Dr. Christakis then went on to describe a research study where researchers gave toddlers three toys: first a plastic guitar, then an iPad that played musical notes, and finally an iPad with an app that rewarded the kids with lights, colors and sounds.

The results gave them a very good indication that the iPad with the app that rewarded was so engaging that a significantly higher number of toddlers refused to give it up, more so than the other two toys, suggesting a tendency toward addictive, self-satisfying behavior.

We will not have time to go into it right now, but the “60 Minutes” program went on to show that the addictive behavior is being literally programed into the apps. It’s engaging by design, as we heard in a commentary a number of weeks ago. A Google manager who was one of the first Silicon Valley insiders publicly acknowledged that phones and apps are being designed to capture and keep kids' attention.

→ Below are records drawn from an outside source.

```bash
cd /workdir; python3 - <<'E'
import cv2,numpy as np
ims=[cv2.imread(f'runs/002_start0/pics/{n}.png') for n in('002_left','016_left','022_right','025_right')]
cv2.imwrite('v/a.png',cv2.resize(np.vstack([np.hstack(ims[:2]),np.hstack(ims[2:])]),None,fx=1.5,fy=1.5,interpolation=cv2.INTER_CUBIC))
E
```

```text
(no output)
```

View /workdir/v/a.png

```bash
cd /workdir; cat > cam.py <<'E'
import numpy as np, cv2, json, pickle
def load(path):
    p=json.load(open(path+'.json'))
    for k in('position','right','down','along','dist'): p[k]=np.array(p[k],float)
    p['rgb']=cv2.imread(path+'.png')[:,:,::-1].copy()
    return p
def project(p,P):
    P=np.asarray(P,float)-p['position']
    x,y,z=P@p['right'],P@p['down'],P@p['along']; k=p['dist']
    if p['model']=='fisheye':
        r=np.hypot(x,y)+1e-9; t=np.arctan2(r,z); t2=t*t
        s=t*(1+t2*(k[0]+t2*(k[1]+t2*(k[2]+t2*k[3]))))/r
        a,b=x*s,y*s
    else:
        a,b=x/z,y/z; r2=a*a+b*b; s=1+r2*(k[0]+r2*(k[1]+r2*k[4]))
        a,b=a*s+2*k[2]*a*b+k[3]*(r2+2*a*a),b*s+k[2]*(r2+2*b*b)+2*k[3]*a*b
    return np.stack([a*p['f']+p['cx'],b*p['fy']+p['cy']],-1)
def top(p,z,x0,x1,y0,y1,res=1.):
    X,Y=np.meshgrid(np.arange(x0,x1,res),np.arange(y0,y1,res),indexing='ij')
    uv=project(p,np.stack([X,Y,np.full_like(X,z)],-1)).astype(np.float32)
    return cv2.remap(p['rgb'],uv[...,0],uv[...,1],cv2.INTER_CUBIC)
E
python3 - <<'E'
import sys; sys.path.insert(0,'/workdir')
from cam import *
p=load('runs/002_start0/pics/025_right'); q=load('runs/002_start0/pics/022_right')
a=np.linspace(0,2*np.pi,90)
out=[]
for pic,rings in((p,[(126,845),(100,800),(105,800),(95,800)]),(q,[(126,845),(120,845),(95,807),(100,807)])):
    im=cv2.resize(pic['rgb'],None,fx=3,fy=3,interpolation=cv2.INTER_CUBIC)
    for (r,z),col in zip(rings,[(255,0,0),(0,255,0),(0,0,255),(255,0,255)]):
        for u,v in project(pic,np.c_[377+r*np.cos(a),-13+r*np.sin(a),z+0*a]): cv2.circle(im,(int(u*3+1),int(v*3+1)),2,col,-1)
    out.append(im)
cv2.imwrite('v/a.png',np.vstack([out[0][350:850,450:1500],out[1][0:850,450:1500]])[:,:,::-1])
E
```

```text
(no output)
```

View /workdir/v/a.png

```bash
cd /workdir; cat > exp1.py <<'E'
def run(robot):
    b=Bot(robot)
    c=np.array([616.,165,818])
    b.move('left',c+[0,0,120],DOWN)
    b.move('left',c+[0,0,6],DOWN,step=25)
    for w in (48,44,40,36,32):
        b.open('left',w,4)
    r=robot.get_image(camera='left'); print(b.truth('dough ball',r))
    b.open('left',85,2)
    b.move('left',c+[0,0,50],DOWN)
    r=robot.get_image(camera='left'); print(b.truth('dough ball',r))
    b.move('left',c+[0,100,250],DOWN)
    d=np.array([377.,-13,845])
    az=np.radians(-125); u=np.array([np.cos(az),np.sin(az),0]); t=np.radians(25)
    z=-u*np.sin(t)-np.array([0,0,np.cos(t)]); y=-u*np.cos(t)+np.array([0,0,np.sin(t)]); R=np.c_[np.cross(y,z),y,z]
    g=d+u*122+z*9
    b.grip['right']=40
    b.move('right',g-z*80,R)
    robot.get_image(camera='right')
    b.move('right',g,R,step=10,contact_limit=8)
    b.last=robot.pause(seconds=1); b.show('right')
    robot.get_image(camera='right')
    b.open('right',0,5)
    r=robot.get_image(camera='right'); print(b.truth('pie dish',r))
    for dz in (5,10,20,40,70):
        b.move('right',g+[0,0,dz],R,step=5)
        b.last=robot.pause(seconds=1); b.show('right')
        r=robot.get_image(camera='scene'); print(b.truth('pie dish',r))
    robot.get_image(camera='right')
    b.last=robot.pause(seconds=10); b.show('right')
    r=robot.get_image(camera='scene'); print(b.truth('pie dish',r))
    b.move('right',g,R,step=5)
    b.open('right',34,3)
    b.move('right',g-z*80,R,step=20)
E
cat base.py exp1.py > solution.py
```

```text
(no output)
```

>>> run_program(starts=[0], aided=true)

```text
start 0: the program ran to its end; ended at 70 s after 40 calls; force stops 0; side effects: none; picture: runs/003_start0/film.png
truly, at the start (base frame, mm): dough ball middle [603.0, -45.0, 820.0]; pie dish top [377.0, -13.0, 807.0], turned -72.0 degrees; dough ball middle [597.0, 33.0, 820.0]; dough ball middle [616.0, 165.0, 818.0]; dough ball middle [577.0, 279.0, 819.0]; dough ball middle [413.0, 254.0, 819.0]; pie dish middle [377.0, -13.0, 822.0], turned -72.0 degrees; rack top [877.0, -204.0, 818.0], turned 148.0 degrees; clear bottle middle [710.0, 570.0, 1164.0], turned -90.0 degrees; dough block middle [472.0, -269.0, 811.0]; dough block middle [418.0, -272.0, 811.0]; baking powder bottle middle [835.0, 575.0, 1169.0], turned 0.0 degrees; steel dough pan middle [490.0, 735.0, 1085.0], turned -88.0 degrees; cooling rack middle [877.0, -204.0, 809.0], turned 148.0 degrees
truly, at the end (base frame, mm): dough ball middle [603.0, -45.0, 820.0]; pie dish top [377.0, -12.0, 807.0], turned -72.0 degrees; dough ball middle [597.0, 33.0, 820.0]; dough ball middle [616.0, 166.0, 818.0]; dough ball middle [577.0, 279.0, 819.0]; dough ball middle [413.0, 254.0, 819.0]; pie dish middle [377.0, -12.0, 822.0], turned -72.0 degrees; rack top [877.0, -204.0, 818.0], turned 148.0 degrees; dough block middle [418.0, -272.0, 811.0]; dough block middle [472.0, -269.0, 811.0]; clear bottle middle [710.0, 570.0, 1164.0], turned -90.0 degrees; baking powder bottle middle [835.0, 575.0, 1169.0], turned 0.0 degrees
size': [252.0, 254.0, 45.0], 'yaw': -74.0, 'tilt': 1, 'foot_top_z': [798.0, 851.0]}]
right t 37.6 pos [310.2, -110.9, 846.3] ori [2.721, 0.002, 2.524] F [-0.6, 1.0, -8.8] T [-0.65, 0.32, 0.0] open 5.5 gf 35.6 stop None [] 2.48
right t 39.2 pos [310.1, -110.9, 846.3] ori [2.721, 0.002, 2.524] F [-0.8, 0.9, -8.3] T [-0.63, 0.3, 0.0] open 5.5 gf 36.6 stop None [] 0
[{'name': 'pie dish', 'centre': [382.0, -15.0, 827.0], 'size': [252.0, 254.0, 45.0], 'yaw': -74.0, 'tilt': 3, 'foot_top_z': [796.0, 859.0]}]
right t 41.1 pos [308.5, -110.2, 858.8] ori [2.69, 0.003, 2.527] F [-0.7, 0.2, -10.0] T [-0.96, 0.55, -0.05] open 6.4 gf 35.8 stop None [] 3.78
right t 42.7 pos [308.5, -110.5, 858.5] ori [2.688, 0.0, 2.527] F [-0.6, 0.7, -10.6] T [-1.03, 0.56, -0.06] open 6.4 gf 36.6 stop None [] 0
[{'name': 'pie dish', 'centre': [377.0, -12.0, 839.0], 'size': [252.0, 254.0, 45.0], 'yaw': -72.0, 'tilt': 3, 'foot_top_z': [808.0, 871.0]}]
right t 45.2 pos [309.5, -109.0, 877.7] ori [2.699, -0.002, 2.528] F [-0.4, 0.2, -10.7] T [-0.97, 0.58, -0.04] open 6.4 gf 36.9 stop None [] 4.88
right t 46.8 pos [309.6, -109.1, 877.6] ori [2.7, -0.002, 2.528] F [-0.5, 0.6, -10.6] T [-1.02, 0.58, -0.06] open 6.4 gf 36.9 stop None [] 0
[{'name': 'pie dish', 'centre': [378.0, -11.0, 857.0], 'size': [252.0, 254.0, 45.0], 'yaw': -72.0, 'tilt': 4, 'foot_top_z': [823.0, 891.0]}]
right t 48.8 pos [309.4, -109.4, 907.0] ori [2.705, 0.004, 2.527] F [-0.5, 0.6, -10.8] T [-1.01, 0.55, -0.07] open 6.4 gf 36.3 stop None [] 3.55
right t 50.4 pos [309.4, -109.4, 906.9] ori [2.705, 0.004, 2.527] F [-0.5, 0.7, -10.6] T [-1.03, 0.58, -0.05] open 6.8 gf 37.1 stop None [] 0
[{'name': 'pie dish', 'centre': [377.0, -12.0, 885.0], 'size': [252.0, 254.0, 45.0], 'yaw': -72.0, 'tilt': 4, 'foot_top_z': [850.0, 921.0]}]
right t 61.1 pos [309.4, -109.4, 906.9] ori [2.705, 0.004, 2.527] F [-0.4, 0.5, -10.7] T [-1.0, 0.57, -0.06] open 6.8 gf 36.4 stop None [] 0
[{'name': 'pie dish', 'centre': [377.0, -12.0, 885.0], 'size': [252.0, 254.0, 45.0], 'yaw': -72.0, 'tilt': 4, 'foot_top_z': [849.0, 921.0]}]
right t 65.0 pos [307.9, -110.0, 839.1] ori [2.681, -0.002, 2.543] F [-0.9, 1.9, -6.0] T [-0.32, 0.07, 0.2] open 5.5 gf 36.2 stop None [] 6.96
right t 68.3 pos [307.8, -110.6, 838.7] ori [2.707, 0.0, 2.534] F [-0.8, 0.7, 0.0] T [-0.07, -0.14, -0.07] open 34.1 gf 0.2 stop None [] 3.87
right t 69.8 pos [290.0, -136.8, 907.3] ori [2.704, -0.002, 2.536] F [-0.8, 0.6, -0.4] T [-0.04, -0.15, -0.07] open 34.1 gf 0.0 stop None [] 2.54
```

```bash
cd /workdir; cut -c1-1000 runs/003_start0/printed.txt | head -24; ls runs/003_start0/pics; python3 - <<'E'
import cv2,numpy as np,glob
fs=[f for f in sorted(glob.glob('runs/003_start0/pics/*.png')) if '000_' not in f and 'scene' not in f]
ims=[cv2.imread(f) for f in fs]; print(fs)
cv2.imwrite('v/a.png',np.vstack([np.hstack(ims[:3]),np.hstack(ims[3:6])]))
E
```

The same person (Tristan Harris), said, “This is about the war for attention and where that's taking society and where that's taking technology!”

We are in a war for our and our children’s minds!

Are we to run to the hills and abandon technology altogether, as some have done? Of course not! We are to navigate in truth through the times we are in, in all circumstances. However, there is also much evil, and what we do to properly manage our lives and our children’s will require great personal sacrifice to maintain the blazing light of truth.

In this prophesied world where the self-centered, self-indulgent of II Timothy 3:1-7 are “always learning and never able to arrive at the truth”, we must be carefully guiding our children in all circumstances to burn brightly, as they maintain control of their ability to think and carefully measure truth.

We do not have time to go into it now, but there are a number of ways we can teach our children and ourselves to carefully manage and use technology beneficially. But it will take work and self- sacrifice.

Toward the end of his essay that motivated this commentary, Charles Krauthammer wrote,

The answer to Patricia Godley’s question—”what can you do to help me be something I have never been, a parent”—is, First, that there is no way the state can make you love yourself or your child! And second, even if there were, loving yourself certainly is not the problem, nor is loving your child. Every mother loves her child! What is hard is to sacrifice for the child. And that requires not self-love, but it’s opposite, self-denial.

Self-sacrifice is a key component to our responsibility to maintaining the bright light of truth that separates us and our children from a world always learning but never able to arrive at the truth.